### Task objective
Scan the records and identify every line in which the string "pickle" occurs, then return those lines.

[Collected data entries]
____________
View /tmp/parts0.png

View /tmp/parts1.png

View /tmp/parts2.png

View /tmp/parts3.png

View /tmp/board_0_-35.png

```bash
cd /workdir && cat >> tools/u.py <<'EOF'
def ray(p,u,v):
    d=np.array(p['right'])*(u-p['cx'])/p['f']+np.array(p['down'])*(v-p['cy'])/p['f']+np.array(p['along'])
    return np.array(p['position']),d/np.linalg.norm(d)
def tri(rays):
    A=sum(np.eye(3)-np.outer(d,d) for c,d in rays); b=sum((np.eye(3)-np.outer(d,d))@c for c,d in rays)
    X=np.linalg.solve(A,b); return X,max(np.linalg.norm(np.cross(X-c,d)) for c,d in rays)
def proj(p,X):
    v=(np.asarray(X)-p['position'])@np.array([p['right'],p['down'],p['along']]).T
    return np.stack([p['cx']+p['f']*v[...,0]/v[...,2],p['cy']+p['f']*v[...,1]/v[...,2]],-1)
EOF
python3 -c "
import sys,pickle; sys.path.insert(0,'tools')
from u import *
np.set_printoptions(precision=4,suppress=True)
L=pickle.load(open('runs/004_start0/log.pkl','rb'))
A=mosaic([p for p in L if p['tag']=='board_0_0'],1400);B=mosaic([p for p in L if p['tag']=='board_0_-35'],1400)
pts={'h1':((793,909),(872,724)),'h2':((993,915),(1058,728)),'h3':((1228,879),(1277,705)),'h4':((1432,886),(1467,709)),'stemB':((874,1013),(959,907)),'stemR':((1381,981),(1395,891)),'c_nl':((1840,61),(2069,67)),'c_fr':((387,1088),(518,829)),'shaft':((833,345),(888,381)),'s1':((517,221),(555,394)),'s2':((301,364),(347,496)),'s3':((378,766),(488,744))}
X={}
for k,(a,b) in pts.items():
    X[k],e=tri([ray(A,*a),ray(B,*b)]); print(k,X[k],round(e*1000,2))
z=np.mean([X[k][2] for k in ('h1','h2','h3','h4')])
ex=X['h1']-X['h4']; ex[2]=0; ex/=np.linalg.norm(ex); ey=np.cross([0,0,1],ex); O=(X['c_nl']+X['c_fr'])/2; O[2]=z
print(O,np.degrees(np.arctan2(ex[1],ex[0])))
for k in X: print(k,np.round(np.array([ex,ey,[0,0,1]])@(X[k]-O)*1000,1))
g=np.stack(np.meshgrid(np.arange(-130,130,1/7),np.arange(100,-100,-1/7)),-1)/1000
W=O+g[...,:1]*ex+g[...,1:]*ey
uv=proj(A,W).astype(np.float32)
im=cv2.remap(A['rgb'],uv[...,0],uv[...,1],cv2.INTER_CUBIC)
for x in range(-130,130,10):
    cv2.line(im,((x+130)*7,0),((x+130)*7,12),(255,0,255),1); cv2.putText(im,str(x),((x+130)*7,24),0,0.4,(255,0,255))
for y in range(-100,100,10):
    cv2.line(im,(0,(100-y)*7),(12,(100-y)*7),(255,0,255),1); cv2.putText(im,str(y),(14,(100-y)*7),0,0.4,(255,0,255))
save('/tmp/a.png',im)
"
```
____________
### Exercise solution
import sys,pickle; sys.path.insert(0,'tools')
L=pickle.load(open('runs/004_start0/log.pkl','rb'))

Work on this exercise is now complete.